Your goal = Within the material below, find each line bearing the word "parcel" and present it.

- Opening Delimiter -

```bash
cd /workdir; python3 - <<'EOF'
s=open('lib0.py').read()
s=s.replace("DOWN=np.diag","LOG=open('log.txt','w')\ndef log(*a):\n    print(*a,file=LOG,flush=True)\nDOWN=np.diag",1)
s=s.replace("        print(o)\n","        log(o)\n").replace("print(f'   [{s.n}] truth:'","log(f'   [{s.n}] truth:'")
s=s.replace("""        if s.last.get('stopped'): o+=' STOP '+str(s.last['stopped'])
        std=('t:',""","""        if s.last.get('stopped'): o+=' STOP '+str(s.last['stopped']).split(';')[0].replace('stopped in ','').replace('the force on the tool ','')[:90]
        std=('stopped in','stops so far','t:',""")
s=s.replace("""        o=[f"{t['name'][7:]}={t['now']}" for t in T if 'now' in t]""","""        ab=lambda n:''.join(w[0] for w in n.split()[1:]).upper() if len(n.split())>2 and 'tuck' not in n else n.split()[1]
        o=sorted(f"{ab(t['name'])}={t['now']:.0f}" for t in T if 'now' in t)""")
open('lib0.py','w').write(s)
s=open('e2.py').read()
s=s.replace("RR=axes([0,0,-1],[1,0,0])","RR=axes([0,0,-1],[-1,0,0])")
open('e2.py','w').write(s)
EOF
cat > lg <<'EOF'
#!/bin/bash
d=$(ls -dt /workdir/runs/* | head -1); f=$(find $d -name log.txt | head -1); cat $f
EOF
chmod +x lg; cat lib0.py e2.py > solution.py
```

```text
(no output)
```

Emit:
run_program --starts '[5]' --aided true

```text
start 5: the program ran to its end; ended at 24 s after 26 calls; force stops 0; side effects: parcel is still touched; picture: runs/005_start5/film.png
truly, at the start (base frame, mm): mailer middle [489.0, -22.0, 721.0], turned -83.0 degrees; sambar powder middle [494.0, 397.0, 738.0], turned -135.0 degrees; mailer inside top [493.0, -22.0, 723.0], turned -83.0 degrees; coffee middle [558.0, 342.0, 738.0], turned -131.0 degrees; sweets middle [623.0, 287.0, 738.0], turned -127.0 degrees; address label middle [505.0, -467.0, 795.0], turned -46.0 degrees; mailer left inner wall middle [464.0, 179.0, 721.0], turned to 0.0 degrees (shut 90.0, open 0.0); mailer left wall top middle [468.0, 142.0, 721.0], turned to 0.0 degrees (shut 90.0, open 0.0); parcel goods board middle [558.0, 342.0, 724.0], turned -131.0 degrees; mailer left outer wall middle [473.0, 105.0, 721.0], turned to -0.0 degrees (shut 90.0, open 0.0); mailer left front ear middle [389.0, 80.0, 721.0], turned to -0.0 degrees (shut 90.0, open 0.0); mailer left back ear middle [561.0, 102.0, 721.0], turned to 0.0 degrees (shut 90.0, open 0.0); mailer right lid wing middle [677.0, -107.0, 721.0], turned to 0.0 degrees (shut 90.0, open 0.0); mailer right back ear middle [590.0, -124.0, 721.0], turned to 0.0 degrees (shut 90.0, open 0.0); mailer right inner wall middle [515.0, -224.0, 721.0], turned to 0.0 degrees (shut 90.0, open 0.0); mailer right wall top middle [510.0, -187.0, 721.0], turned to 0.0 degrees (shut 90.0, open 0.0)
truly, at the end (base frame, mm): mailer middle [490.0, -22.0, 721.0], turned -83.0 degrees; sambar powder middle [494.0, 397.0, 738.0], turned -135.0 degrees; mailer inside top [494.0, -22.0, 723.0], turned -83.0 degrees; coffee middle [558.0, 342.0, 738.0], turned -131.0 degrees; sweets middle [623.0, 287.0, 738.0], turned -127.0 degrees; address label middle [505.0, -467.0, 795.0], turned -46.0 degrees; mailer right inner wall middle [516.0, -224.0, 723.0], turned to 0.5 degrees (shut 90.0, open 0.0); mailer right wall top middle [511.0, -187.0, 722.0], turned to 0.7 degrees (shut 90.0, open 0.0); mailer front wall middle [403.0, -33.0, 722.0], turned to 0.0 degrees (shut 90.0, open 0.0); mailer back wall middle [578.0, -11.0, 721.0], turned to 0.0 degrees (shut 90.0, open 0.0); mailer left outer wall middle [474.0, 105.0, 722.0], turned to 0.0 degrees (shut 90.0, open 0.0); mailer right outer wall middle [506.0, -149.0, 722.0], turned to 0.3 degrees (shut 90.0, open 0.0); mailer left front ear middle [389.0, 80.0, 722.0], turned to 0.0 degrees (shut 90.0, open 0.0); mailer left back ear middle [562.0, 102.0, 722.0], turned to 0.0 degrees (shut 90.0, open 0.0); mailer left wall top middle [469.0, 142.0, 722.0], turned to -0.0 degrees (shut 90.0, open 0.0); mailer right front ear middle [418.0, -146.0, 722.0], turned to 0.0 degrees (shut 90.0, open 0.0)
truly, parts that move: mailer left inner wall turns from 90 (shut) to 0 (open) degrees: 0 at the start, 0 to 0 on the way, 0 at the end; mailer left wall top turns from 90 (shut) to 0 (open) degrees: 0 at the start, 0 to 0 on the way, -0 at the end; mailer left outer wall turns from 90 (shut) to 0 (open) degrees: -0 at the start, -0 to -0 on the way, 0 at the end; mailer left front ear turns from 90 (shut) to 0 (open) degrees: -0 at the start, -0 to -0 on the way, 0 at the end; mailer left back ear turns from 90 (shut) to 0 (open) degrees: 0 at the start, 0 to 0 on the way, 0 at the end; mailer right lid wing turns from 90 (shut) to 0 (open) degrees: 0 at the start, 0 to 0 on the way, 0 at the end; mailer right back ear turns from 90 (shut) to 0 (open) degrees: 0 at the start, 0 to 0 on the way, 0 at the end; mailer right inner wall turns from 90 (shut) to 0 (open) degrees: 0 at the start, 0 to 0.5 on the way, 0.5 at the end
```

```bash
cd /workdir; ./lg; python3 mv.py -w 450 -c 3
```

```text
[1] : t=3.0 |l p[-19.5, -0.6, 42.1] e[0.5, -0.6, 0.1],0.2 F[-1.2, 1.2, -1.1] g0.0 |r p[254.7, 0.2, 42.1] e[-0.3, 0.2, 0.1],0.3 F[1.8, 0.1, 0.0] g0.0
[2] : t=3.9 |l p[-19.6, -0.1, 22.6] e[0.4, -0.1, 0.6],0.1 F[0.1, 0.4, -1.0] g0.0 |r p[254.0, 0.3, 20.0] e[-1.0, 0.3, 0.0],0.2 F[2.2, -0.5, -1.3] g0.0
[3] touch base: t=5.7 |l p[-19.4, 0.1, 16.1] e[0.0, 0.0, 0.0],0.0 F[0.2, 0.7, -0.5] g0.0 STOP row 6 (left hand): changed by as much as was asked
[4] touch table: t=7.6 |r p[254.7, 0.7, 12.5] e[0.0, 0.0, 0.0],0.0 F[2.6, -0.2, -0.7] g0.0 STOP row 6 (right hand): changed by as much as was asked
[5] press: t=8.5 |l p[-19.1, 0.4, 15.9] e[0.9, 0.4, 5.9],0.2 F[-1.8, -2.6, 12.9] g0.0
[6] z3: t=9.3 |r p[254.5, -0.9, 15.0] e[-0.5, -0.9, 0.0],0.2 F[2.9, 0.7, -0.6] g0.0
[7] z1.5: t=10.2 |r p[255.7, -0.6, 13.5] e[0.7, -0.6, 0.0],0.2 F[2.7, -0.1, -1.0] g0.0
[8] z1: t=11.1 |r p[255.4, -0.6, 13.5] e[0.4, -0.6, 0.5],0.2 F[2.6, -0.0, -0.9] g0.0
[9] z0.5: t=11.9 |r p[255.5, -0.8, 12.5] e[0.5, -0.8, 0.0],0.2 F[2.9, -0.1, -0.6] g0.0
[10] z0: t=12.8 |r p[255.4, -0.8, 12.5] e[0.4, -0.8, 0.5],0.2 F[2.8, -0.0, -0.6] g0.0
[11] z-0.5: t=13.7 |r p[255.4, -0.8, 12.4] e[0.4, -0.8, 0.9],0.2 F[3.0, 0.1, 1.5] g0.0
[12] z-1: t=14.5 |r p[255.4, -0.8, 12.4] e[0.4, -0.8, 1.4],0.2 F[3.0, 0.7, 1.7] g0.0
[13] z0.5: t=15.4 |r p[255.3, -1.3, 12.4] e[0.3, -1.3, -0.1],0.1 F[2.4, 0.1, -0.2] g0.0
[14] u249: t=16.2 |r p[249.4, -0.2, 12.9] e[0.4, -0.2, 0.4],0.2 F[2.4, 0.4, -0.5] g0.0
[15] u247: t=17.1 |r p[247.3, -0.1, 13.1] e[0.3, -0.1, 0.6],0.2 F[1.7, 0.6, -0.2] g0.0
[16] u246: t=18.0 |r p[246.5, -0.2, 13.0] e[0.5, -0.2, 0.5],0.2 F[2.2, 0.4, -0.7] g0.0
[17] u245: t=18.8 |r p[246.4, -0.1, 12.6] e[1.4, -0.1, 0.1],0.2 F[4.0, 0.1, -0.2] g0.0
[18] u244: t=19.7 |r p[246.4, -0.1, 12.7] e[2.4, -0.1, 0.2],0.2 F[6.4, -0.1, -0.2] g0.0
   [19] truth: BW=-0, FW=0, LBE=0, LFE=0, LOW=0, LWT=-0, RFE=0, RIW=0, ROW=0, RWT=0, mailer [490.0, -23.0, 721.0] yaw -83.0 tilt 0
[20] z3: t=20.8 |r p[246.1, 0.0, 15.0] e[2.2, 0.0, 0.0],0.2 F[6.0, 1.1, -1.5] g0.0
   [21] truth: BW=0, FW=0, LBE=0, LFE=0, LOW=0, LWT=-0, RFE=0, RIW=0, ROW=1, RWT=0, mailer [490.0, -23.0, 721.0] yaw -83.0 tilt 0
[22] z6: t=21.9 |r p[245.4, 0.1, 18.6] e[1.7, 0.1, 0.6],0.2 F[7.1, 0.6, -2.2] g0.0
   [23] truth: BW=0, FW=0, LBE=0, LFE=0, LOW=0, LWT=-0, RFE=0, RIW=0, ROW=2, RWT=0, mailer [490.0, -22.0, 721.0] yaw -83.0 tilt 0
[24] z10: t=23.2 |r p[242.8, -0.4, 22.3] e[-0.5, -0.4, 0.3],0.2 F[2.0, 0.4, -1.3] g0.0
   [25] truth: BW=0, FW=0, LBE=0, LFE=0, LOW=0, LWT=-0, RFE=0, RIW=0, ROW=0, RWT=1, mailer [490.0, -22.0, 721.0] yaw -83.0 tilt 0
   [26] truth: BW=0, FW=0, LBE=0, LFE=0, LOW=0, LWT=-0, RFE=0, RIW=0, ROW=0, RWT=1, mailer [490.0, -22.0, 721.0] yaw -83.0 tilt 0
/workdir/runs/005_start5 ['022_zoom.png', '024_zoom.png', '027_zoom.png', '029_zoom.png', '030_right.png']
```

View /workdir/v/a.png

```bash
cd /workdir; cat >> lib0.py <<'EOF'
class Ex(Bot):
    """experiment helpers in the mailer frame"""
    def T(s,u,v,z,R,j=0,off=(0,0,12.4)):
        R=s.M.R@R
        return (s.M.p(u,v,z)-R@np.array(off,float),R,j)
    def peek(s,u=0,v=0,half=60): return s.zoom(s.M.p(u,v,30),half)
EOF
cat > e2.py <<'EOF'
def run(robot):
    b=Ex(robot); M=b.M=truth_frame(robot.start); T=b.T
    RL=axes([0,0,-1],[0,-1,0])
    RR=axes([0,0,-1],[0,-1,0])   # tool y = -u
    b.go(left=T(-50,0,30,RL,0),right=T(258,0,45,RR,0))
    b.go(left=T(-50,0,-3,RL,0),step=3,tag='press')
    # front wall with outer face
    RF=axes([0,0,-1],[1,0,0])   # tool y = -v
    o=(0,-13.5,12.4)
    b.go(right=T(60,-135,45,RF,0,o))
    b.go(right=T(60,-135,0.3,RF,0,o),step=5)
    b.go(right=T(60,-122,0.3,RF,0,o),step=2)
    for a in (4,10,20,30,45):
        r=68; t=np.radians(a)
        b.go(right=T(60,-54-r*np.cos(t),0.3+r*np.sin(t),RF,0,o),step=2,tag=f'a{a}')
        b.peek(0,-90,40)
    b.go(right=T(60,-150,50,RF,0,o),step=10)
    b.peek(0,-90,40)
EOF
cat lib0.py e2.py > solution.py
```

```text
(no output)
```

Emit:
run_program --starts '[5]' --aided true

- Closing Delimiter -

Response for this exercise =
start 5: the program ran to its end; ended at 24 s after 26 calls; force stops 0; side effects: parcel is still touched; picture: runs/005_start5/film.png
truly, at the start (base frame, mm): mailer middle [489.0, -22.0, 721.0], turned -83.0 degrees; sambar powder middle [494.0, 397.0, 738.0], turned -135.0 degrees; mailer inside top [493.0, -22.0, 723.0], turned -83.0 degrees; coffee middle [558.0, 342.0, 738.0], turned -131.0 degrees; sweets middle [623.0, 287.0, 738.0], turned -127.0 degrees; address label middle [505.0, -467.0, 795.0], turned -46.0 degrees; mailer left inner wall middle [464.0, 179.0, 721.0], turned to 0.0 degrees (shut 90.0, open 0.0); mailer left wall top middle [468.0, 142.0, 721.0], turned to 0.0 degrees (shut 90.0, open 0.0); parcel goods board middle [558.0, 342.0, 724.0], turned -131.0 degrees; mailer left outer wall middle [473.0, 105.0, 721.0], turned to -0.0 degrees (shut 90.0, open 0.0); mailer left front ear middle [389.0, 80.0, 721.0], turned to -0.0 degrees (shut 90.0, open 0.0); mailer left back ear middle [561.0, 102.0, 721.0], turned to 0.0 degrees (shut 90.0, open 0.0); mailer right lid wing middle [677.0, -107.0, 721.0], turned to 0.0 degrees (shut 90.0, open 0.0); mailer right back ear middle [590.0, -124.0, 721.0], turned to 0.0 degrees (shut 90.0, open 0.0); mailer right inner wall middle [515.0, -224.0, 721.0], turned to 0.0 degrees (shut 90.0, open 0.0); mailer right wall top middle [510.0, -187.0, 721.0], turned to 0.0 degrees (shut 90.0, open 0.0)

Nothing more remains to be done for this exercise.